Si desea encontrar objetos en movimiento en una escena estática (como la persona), entonces un flujo óptico puede funcionar muy bien para usted. Probablemente podría recortar fácilmente a una persona en movimiento de un video como este. (Las funciones de flujo óptico de código abierto están disponibles)
OpenCV: flujo óptico * Se recomienda un flujo óptico denso *

Opcion 3:

Si desea verificar si este tipo está allí, cuadro por cuadro, en este video específico realmente rápido:

  1. Convierte los marcos a HSV
  2. Encuentra el rango de tono (H en el formato HSV) de su camisa
  3. Cree una máscara binaria (si cada píxel cae dentro de ese rango)
  4. Usando un umbral en la suma de la máscara binaria, decida si está allí o no.

(Proyecto de 7 minutos … echa un vistazo a Changing Colorspaces)

Opcion 4:

Red neuronal convolucional utilizada para la detección. Esto es posible, pero releer lo que escribiste, realmente parece innecesario para este problema. Puede leer documentos en el campo tales como: RCNN, Fast-RCNN, Faster-RCNN y YOLO para comprender cómo se logra la detección de objetos en sistemas de vanguardia.
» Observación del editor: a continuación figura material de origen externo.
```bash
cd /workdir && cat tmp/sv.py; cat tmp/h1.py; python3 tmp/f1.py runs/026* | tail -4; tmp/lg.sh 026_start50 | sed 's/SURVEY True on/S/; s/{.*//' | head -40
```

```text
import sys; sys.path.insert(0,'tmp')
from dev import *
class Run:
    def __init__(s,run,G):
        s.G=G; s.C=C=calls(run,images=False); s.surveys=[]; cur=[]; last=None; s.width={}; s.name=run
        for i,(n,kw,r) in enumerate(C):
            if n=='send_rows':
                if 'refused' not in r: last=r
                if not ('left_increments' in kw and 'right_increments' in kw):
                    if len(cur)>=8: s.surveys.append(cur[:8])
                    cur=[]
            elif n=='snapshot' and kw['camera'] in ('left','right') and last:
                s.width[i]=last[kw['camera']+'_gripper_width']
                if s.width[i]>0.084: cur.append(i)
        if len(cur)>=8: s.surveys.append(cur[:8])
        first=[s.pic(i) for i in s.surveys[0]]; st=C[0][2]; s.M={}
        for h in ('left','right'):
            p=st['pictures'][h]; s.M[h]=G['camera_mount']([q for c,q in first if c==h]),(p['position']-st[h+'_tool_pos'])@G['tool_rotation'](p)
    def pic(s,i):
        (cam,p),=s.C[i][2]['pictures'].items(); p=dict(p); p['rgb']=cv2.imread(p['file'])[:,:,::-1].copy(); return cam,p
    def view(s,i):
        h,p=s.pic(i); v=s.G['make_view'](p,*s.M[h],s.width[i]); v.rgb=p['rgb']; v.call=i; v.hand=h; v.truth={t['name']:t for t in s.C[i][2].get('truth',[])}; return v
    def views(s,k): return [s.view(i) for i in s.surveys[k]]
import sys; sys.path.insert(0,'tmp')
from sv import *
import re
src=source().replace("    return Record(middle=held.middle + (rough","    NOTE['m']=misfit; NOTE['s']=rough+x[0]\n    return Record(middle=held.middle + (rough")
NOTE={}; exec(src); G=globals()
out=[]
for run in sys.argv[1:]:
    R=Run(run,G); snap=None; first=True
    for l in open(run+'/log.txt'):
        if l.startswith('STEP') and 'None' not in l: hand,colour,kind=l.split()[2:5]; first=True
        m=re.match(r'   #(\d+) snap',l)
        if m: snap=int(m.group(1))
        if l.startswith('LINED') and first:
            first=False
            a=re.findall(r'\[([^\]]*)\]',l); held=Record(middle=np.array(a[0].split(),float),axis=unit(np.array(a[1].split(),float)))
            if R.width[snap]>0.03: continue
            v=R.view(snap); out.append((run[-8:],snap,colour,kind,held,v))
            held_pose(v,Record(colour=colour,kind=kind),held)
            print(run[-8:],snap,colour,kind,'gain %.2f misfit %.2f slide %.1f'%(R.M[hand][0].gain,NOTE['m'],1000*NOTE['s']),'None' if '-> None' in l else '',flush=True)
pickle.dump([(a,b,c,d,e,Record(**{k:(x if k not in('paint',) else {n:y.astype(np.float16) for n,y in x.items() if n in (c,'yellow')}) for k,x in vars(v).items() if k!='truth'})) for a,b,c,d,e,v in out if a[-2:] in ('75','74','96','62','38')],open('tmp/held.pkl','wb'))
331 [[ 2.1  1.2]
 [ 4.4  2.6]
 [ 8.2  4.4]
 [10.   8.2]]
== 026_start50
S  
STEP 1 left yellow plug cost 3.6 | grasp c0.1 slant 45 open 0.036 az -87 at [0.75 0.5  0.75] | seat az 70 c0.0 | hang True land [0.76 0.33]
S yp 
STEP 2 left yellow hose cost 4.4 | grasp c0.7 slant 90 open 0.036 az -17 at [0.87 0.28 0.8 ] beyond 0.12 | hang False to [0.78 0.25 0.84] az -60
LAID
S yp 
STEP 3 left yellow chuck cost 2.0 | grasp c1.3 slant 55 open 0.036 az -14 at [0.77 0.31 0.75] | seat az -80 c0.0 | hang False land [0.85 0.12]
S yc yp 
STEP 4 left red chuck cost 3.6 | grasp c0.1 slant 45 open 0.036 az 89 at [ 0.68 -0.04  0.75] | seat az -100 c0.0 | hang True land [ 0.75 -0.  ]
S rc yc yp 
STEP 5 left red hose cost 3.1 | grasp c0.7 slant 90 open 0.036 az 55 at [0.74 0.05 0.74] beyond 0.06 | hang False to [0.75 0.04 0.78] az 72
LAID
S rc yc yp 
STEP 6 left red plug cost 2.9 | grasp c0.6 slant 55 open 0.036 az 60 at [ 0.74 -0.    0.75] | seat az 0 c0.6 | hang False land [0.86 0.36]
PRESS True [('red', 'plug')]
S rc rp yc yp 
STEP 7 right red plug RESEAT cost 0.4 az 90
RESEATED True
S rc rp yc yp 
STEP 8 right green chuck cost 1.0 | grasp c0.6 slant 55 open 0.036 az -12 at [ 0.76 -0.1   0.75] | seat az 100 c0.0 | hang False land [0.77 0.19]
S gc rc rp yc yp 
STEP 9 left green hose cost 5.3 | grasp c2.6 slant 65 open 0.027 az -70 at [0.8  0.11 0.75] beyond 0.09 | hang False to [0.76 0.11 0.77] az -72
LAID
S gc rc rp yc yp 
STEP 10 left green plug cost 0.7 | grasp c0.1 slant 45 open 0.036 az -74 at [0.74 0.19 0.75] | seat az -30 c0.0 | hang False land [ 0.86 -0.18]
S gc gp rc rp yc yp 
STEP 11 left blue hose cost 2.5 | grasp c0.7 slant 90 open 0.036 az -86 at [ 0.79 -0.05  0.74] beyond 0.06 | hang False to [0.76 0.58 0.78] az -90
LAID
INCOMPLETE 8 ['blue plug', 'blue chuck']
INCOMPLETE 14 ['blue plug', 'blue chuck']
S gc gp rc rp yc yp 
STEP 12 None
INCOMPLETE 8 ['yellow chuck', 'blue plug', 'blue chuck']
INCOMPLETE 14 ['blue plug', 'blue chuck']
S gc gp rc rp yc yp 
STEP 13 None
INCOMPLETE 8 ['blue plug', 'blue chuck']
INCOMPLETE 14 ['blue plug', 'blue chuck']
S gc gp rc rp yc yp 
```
https://people.eecs.berkeley.edu
https://arxiv.org/pdf/1504.08083
https://arxiv.org/pdf/1506.01497
http://pjreddie.com/media/files/

* Si puede obtener excelentes resultados sin CNN, entonces probablemente sean excesivos *

¡De todos modos, buena suerte! Y no te rindas 😉

Si solo está siguiendo a una persona en un video con una cámara estática, debe abordar el problema como tal. Hay tecnicas especificas. Si tiene cambios de punto de vista drásticos, tendrá que tomar eso en consideración. Si tienes varias personas, otro desafío. Si necesita identificar a la persona con ropa diferente en diferentes imágenes, otro desafío … Necesita reducir exactamente lo que necesita aquí. Deberías llamar a tu profesor un “objeto”, por cierto. No solo es grosero, sino que da la impresión de que desea ubicar un objeto rígido, y no parece ser el caso, lo que lo convierte en un problema muy diferente.

¡Comparación de plantillas!

Tome su imagen de consulta y realice una convolución bidimensional con la imagen de destino, comenzando en una esquina y frotando el parche de imagen en toda la imagen de destino. A continuación, aplique la supresión no máxima (o umbral simple) a la imagen resultante y las áreas de los valores más altos que le quedarán son las ubicaciones de la imagen de la consulta.